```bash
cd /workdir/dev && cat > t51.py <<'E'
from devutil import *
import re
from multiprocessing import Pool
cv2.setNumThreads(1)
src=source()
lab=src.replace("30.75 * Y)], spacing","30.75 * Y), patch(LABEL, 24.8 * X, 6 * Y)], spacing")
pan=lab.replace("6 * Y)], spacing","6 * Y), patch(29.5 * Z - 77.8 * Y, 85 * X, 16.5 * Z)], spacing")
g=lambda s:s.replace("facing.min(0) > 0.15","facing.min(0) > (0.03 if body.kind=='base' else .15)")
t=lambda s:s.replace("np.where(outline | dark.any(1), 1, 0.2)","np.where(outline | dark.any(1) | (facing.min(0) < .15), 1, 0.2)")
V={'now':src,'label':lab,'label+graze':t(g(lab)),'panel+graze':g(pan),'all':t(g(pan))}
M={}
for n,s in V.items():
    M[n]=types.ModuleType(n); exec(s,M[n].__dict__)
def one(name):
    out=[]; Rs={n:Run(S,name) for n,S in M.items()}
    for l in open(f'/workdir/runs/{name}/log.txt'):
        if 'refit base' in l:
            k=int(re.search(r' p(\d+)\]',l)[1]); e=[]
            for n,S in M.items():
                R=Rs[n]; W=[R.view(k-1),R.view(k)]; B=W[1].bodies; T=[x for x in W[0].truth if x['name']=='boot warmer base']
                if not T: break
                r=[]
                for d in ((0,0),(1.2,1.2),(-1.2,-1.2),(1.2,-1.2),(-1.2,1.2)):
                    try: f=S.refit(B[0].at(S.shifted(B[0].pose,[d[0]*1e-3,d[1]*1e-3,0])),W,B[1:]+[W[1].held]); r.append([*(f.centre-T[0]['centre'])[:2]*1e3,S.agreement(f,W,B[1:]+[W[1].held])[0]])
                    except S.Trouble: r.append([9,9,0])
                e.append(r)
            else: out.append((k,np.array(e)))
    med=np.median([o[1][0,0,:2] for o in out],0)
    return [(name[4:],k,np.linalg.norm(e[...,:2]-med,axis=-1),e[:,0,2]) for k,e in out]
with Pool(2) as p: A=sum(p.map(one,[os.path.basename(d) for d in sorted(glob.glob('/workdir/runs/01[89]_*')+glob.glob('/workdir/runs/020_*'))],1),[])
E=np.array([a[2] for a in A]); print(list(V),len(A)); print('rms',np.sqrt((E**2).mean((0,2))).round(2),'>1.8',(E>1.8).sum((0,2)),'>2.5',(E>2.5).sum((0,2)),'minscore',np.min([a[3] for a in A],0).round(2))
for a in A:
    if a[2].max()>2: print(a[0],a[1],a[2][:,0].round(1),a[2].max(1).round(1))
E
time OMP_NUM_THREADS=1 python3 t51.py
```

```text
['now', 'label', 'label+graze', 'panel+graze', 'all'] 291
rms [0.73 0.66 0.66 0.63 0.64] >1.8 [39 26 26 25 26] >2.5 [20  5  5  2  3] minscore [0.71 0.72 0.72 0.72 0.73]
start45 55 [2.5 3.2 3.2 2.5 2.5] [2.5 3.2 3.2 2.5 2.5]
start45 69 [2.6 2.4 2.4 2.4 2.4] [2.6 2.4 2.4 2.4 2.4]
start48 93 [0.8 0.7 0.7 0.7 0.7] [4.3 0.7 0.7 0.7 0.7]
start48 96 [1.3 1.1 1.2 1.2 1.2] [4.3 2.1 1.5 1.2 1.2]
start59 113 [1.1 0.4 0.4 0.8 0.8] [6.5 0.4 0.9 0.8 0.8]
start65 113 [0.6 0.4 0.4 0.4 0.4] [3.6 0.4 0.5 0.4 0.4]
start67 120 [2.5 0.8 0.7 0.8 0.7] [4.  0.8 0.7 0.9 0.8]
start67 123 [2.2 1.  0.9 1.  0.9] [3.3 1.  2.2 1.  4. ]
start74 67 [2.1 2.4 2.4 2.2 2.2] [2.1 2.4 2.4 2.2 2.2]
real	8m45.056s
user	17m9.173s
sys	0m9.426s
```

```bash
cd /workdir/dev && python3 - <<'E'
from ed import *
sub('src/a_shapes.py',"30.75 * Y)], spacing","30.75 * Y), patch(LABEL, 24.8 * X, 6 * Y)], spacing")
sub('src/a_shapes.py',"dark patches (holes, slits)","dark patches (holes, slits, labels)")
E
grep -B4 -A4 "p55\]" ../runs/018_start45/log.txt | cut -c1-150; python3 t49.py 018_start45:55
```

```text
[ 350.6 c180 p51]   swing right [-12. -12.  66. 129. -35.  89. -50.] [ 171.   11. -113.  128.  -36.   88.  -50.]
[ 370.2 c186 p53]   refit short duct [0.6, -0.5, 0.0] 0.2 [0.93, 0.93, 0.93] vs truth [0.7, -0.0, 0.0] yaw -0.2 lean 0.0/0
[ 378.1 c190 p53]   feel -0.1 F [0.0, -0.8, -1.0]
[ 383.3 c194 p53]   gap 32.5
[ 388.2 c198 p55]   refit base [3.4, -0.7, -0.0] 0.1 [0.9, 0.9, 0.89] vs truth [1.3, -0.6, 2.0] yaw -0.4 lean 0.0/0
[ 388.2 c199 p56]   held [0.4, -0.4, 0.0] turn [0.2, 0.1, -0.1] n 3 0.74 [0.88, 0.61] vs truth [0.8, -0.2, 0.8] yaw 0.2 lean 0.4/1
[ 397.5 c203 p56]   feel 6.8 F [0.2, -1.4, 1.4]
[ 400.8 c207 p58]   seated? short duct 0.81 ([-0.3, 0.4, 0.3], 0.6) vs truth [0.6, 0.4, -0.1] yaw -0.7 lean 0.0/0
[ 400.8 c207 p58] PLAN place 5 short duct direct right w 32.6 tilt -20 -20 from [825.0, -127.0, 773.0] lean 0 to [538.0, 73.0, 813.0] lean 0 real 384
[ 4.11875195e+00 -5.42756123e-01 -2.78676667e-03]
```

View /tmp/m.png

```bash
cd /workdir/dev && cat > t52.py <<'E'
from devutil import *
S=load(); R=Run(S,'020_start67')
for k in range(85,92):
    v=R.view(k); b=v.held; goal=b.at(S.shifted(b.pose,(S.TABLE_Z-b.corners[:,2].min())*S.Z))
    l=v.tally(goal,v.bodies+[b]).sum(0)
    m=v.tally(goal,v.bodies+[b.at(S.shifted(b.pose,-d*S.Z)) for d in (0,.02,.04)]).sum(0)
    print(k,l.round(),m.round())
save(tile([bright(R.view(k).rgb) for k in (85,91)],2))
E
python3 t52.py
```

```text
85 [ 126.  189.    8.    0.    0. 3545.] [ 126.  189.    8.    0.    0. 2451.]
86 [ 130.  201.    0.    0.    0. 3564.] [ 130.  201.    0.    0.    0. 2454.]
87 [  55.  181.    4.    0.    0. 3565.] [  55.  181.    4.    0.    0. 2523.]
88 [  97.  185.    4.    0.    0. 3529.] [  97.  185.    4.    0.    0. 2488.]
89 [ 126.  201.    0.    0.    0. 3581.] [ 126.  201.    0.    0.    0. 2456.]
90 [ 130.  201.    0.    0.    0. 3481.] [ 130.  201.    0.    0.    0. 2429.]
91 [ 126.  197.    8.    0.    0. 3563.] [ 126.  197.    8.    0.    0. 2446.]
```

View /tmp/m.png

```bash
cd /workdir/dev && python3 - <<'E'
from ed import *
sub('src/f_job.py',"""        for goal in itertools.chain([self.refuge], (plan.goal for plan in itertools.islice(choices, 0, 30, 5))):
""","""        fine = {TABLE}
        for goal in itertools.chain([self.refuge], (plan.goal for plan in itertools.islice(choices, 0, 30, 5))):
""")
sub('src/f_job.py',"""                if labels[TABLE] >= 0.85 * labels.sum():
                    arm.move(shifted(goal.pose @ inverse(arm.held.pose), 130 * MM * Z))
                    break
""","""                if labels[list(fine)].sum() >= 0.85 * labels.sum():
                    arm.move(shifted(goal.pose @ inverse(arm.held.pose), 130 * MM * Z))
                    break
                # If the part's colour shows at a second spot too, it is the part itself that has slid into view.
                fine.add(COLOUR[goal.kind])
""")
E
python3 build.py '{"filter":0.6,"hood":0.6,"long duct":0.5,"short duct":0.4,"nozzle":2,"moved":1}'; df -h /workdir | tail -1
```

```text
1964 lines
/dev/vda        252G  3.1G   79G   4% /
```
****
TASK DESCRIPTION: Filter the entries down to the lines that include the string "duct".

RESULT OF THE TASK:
[ 370.2 c186 p53]   refit short duct [0.6, -0.5, 0.0] 0.2 [0.93, 0.93, 0.93] vs truth [0.7, -0.0, 0.0] yaw -0.2 lean 0.0/0
[ 400.8 c207 p58]   seated? short duct 0.81 ([-0.3, 0.4, 0.3], 0.6) vs truth [0.6, 0.4, -0.1] yaw -0.7 lean 0.0/0
[ 400.8 c207 p58] PLAN place 5 short duct direct right w 32.6 tilt -20 -20 from [825.0, -127.0, 773.0] lean 0 to [538.0, 73.0, 813.0] lean 0 real 384
python3 build.py '{"filter":0.6,"hood":0.6,"long duct":0.5,"short duct":0.4,"nozzle":2,"moved":1}'; df -h /workdir | tail -1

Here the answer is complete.